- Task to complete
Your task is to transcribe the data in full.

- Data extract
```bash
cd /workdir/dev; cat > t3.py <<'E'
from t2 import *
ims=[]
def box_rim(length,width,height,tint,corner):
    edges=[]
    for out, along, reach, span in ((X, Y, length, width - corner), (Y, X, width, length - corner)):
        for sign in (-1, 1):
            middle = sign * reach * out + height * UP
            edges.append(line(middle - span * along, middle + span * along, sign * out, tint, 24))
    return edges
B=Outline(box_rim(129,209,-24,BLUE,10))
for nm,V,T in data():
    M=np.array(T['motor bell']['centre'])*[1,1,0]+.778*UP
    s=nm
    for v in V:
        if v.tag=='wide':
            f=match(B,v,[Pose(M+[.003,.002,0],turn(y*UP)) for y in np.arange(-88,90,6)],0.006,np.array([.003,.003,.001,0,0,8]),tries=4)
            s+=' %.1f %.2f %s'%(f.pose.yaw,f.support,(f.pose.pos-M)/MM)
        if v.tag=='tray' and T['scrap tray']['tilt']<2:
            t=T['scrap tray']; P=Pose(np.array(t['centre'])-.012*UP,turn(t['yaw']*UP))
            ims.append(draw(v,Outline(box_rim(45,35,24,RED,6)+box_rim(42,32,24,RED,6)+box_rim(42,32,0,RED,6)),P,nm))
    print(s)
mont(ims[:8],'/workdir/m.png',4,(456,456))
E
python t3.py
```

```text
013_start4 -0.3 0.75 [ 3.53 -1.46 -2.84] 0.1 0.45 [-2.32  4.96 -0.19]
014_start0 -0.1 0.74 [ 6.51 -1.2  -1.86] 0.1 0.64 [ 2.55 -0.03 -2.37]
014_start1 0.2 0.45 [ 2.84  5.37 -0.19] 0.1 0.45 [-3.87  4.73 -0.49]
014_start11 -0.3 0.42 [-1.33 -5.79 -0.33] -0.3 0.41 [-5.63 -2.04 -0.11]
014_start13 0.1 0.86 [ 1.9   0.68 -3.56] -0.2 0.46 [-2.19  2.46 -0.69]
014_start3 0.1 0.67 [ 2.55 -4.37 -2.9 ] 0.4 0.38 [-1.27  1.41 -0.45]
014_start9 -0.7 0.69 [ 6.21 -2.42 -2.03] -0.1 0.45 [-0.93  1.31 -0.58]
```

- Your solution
```bash
cd /workdir/dev; cat > t3.py <<'E'
from t2 import *
ims=[]
def box_rim(length,width,height,tint,corner):
    edges=[]
    for out, along, reach, span in ((X, Y, length, width - corner), (Y, X, width, length - corner)):
        for sign in (-1, 1):
            middle = sign * reach * out + height * UP
            edges.append(line(middle - span * along, middle + span * along, sign * out, tint, 24))
    return edges
B=Outline(box_rim(129,209,-24,BLUE,10))
for nm,V,T in data():
    M=np.array(T['motor bell']['centre'])*[1,1,0]+.778*UP
    s=nm
    for v in V:
        if v.tag=='wide':
            f=match(B,v,[Pose(M+[.003,.002,0],turn(y*UP)) for y in np.arange(-88,90,6)],0.006,np.array([.003,.003,.001,0,0,8]),tries=4)
            s+=' %.1f %.2f %s'%(f.pose.yaw,f.support,(f.pose.pos-M)/MM)
        if v.tag=='tray' and T['scrap tray']['tilt']<2:
            t=T['scrap tray']; P=Pose(np.array(t['centre'])-.012*UP,turn(t['yaw']*UP))
            ims.append(draw(v,Outline(box_rim(45,35,24,RED,6)+box_rim(42,32,24,RED,6)+box_rim(42,32,0,RED,6)),P,nm))
    print(s)
mont(ims[:8],'/workdir/m.png',4,(456,456))
E
python t3.py
```

```text
013_start4 -0.3 0.75 [ 3.53 -1.46 -2.84] 0.1 0.45 [-2.32  4.96 -0.19]
014_start0 -0.1 0.74 [ 6.51 -1.2  -1.86] 0.1 0.64 [ 2.55 -0.03 -2.37]
014_start1 0.2 0.45 [ 2.84  5.37 -0.19] 0.1 0.45 [-3.87  4.73 -0.49]
014_start11 -0.3 0.42 [-1.33 -5.79 -0.33] -0.3 0.41 [-5.63 -2.04 -0.11]
014_start13 0.1 0.86 [ 1.9   0.68 -3.56] -0.2 0.46 [-2.19  2.46 -0.69]
014_start3 0.1 0.67 [ 2.55 -4.37 -2.9 ] 0.4 0.38 [-1.27  1.41 -0.45]
014_start9 -0.7 0.69 [ 6.21 -2.42 -2.03] -0.1 0.45 [-0.93  1.31 -0.58]
```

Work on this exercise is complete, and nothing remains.